Thank you so much for your comments, Sean.
I am used to trying to figure out how things work through black-box analysis, rarely getting any help from the developers who actually know how they work. Your transparency - through blog and forum posts - should be an inspiration to others, many of whom would rather propagate mojo-myths than explain how something works.
Phase-coherency is one aspect I've never dwelt upon, because I figured it was way too complex to understand.
Obviously, in acoustical reverberation phase is all over the place as each reflection is delayed by different amounts. It stands to reason that this would be a huge factor in determining how the reverb wash sounds. But gosh, how does one go about analyzing it? You'd need a supercomputer to ray-trace every possible path, calculate their phase shifts, and sum them moment-by-moment. (Although analyzing a plate has got to be far, far simpler than a cathedral.)

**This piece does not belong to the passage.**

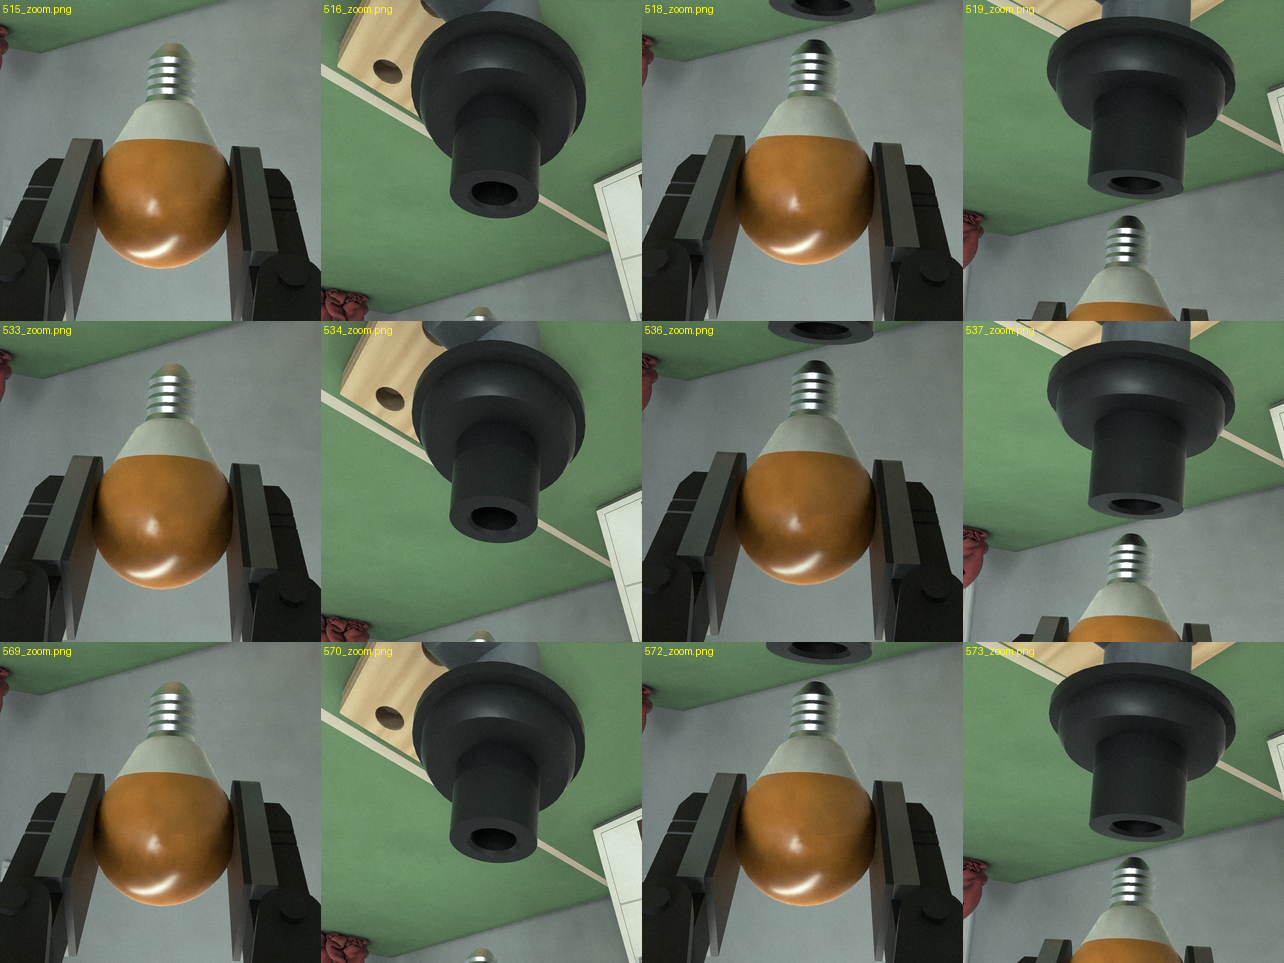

And now you tell me that the speed of sound varies with
frequency in a plate. This is a mind-blowing revelation. Why is that the case in steel but not in air? In all my reading on acoustics, I have never come across any reference suggesting that the SoS is not constant in homogeneous materials. You see plenty of tables that say "here's the speed in water, copper, steel" but none have a footnote saying "this is at one kilohertz only".
Not that I doubt it - you've ascertained it by measurement. I now see that I should be testing using different frequencies of sine waves rather than the single square wave impulse (1000 Hz) that I used.
Thanks again, Sean, for the information, for another great product, and (best of all for us po' folk) keeping the price down to a week's worth of peanut-butter-and-jelly sandwiches.